A main issue both at the trial and on the appeal was whether the two statements (and in particular the long one) really were the statements of the accused. The credibility of the witness who said that he had recorded that statement in fifty minutes was thus in issue.
It is abundantly plain from the record of the proceedings and from the judgment that the Court simply could not believe that the statement of this length could be taken down "in a painstaking handwriting" from an accused who was giving the information and who no doubt had to be questioned, and that the statement could also be read over to him, all in fifty minutes. This is not a matter of legal presumption or judicial notice in a formal sense. It was a matter of common-sense which the court was not required to abandon when deciding on credibility. It was obvious that the statement could not have been recorded in fifty minutes. That cast doubt on the validity of the whole statement as a voluntary statement of the respondent. When the Court asked counsel to time the writing of a page they were merely driving the point home. The time took only underlined what was clear from the beginning.
The appellant has relied on the advice of their Lordships' Board in Kessowji Issar v. The Great Indian Peninsula Railway Company (1907) 23 T.L.R. 530 where the Board expressed its strongest disapproval of the fact that the appellate Court had gone to a railway station to inspect a train in order to see whether a passenger of ordinary carefulness would have had difficulty in alighting safely from the train. He also relied on Paparo v. Joint Venture Cogefar-Spie Batignolles  M.R. 236 where the Court of Civil Appeal of Mauritius criticised a judge who, in his judgment, referred to an experiment which he had conducted in the absence of the parties with an exhibit, using four pieces of string, a ring and a pair of scissors.
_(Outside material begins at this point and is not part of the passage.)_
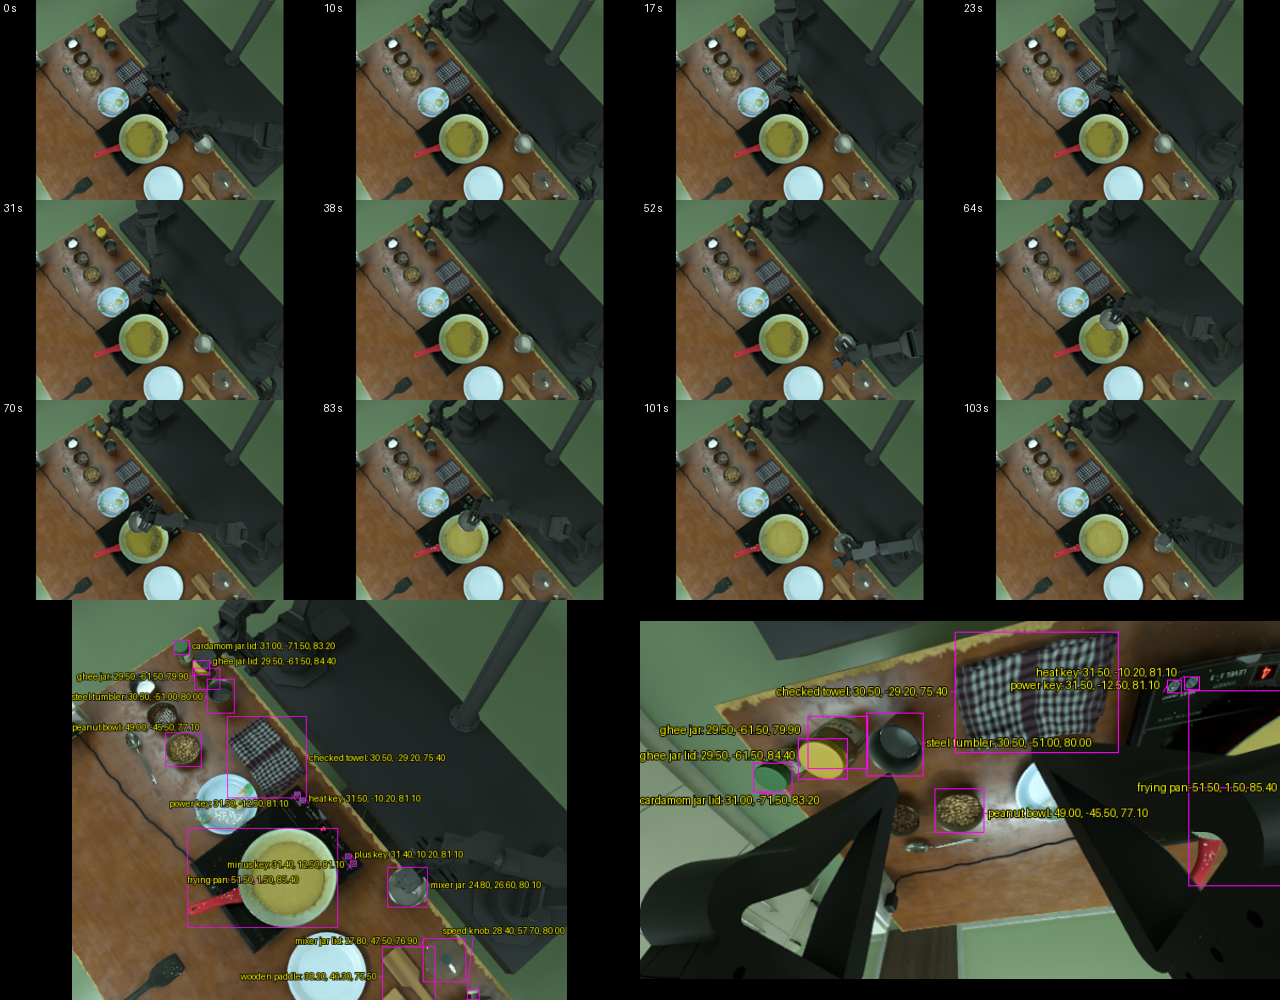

Without in any way departing from what was said by the Board in Kessowji Issar, their Lordships consider that this is an entirely different case. There the Court was relying on its own impression of the site rather than deciding the case exclusively, as it should have done, on the evidence adduced. In this case there was no experiment of the type criticised in Paparo. The Court merely tested in the presence of both parties the clear conclusion as to credibility dictated by common-sense. Counsel, in saying how long it had taken him, was not giving evidence as an expert witness and there was no need to tender him for cross-examination, if indeed there is any conceivable reason why, on what happened, the respondent's counsel should have wished to cross-examine him. Members of the Court could perfectly well have tested the time needed to write a page by doing it themselves. To get counsel to do it was no more objectionable.
The appellant contends next that the concession of counsel should have been disregarded and that the Court should have looked to see whether the oral confession or other evidence was enough to justify a conviction. Their Lordships do not agree. Once it was obvious that the statement (which the appellant consistently said had not been made by him but was prepared ready for him to sign) could not have been written in the time alleged, then it was right to disregard it. It was undoubtedly the bedrock of the prosecution case. Counsel was right to concede that without the statement the conviction could not stand, indeed he had no proper alternative.
In the circumstances their Lordships agree with the conclusion of the Supreme Court that the conviction had to be set aside. In those circumstances it is unnecessary to consider the objection raised by the respondent as to the Locus standi of the Police and as to the existence or otherwise of a right of appeal to their Lordships' Board.